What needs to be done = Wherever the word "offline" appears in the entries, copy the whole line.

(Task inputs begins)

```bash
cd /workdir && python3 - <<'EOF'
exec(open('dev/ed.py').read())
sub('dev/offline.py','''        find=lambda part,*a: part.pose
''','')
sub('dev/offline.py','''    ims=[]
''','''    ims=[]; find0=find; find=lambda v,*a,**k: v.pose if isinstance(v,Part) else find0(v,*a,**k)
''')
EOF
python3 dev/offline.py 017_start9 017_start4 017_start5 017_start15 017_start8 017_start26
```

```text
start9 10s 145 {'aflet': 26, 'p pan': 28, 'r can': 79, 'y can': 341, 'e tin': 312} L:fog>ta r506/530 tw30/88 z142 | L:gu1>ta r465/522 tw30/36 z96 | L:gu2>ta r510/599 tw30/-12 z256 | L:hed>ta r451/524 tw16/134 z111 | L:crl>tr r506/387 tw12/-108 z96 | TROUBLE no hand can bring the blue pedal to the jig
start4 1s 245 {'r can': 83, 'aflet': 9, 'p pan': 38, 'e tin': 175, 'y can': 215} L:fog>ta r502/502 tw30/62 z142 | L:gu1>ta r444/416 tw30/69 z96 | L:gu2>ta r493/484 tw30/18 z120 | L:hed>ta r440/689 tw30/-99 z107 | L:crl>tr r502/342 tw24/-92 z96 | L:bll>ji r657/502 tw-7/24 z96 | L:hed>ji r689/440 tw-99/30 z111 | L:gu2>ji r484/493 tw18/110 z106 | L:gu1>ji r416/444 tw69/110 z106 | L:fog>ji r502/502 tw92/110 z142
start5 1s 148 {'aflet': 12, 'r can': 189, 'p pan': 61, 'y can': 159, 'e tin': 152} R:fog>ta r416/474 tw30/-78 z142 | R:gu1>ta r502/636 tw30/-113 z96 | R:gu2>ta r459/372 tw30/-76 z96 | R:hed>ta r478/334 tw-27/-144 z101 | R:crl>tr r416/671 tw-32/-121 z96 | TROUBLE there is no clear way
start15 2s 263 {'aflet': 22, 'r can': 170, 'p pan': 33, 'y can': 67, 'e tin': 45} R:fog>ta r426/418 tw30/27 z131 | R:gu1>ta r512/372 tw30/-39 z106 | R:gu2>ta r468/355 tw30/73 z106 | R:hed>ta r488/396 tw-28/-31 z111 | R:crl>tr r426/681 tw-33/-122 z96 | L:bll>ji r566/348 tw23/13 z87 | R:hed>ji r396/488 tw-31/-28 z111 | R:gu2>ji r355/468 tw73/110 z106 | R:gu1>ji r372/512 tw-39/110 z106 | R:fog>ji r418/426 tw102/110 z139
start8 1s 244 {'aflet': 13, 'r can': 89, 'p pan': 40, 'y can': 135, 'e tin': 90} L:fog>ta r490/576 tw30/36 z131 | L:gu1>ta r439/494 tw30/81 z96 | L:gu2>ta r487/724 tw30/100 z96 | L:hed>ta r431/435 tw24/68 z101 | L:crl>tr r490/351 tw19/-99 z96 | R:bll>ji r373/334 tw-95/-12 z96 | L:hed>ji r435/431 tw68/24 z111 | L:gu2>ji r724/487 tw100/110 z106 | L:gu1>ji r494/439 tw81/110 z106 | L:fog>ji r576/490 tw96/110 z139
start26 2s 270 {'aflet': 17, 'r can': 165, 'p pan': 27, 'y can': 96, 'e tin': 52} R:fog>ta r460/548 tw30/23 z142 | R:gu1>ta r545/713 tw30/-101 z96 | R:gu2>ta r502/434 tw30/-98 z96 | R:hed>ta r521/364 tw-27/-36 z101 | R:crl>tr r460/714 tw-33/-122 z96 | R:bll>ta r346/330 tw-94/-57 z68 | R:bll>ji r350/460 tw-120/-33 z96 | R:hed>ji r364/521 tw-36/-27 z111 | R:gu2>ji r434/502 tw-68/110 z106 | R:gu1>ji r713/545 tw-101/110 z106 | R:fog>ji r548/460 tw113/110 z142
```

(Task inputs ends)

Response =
sub('dev/offline.py','''        find=lambda part,*a: part.pose
sub('dev/offline.py','''    ims=[]
python3 dev/offline.py 017_start9 017_start4 017_start5 017_start15 017_start8 017_start26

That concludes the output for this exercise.